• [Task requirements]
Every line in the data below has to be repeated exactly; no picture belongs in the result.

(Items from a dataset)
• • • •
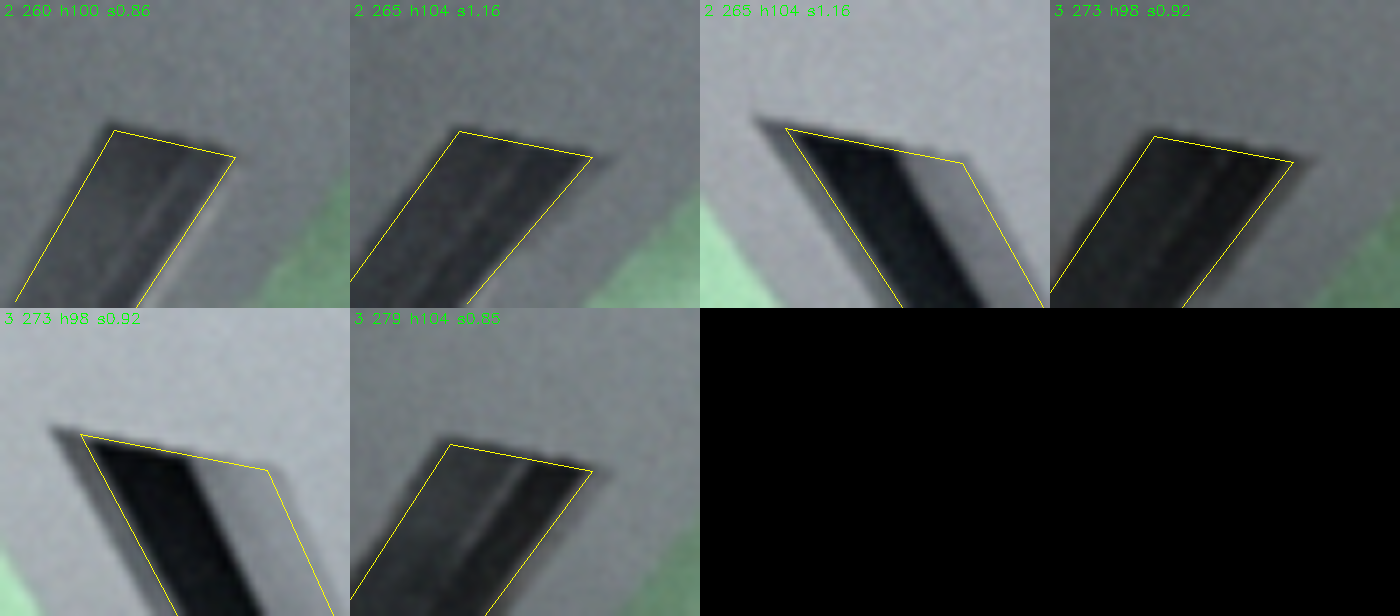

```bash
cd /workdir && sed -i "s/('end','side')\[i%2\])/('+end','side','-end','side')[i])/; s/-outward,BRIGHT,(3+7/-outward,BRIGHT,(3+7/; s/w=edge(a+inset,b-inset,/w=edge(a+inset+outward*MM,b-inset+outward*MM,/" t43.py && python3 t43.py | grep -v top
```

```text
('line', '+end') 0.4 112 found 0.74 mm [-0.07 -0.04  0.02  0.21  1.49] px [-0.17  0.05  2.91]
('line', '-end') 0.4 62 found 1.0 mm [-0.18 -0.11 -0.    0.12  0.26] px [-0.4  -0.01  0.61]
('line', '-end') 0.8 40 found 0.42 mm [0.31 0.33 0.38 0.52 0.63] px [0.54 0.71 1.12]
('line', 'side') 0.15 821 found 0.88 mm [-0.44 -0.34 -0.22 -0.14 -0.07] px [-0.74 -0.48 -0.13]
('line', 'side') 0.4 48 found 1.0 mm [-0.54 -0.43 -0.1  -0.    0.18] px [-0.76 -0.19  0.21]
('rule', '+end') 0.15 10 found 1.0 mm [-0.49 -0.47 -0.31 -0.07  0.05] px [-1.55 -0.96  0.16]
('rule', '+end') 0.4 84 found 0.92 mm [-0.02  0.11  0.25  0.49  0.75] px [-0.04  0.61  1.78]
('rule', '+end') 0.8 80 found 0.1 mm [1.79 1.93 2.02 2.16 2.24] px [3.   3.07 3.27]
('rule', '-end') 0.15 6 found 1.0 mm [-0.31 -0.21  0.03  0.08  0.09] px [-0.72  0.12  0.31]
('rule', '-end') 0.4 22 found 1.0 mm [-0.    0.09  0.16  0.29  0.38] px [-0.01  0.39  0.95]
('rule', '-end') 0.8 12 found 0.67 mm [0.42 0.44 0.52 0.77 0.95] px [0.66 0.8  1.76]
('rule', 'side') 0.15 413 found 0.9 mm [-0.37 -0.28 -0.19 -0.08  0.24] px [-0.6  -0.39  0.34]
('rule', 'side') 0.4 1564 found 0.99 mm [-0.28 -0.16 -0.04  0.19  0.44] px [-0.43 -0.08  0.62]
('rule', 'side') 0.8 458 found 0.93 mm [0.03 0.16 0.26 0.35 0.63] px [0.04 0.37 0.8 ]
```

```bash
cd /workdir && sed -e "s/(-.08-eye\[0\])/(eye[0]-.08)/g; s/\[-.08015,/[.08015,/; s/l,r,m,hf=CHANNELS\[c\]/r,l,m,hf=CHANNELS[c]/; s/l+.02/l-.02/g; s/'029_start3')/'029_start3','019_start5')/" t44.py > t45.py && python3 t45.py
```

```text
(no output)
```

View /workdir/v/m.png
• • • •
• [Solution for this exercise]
```bash
cd /workdir && sed -i "s/('end','side')\[i%2\])/('+end','side','-end','side')[i])/; s/-outward,BRIGHT,(3+7/-outward,BRIGHT,(3+7/; s/w=edge(a+inset,b-inset,/w=edge(a+inset+outward*MM,b-inset+outward*MM,/" t43.py && python3 t43.py | grep -v top
```

```text
('line', '+end') 0.4 112 found 0.74 mm [-0.07 -0.04  0.02  0.21  1.49] px [-0.17  0.05  2.91]
('line', '-end') 0.4 62 found 1.0 mm [-0.18 -0.11 -0.    0.12  0.26] px [-0.4  -0.01  0.61]
('line', '-end') 0.8 40 found 0.42 mm [0.31 0.33 0.38 0.52 0.63] px [0.54 0.71 1.12]
('line', 'side') 0.15 821 found 0.88 mm [-0.44 -0.34 -0.22 -0.14 -0.07] px [-0.74 -0.48 -0.13]
('line', 'side') 0.4 48 found 1.0 mm [-0.54 -0.43 -0.1  -0.    0.18] px [-0.76 -0.19  0.21]
('rule', '+end') 0.15 10 found 1.0 mm [-0.49 -0.47 -0.31 -0.07  0.05] px [-1.55 -0.96  0.16]
('rule', '+end') 0.4 84 found 0.92 mm [-0.02  0.11  0.25  0.49  0.75] px [-0.04  0.61  1.78]
('rule', '+end') 0.8 80 found 0.1 mm [1.79 1.93 2.02 2.16 2.24] px [3.   3.07 3.27]
('rule', '-end') 0.15 6 found 1.0 mm [-0.31 -0.21  0.03  0.08  0.09] px [-0.72  0.12  0.31]
('rule', '-end') 0.4 22 found 1.0 mm [-0.    0.09  0.16  0.29  0.38] px [-0.01  0.39  0.95]
('rule', '-end') 0.8 12 found 0.67 mm [0.42 0.44 0.52 0.77 0.95] px [0.66 0.8  1.76]
('rule', 'side') 0.15 413 found 0.9 mm [-0.37 -0.28 -0.19 -0.08  0.24] px [-0.6  -0.39  0.34]
('rule', 'side') 0.4 1564 found 0.99 mm [-0.28 -0.16 -0.04  0.19  0.44] px [-0.43 -0.08  0.62]
('rule', 'side') 0.8 458 found 0.93 mm [0.03 0.16 0.26 0.35 0.63] px [0.04 0.37 0.8 ]
```

```bash
cd /workdir && sed -e "s/(-.08-eye\[0\])/(eye[0]-.08)/g; s/\[-.08015,/[.08015,/; s/l,r,m,hf=CHANNELS\[c\]/r,l,m,hf=CHANNELS[c]/; s/l+.02/l-.02/g; s/'029_start3')/'029_start3','019_start5')/" t44.py > t45.py && python3 t45.py
```

```text
(no output)
```

View /workdir/v/m.png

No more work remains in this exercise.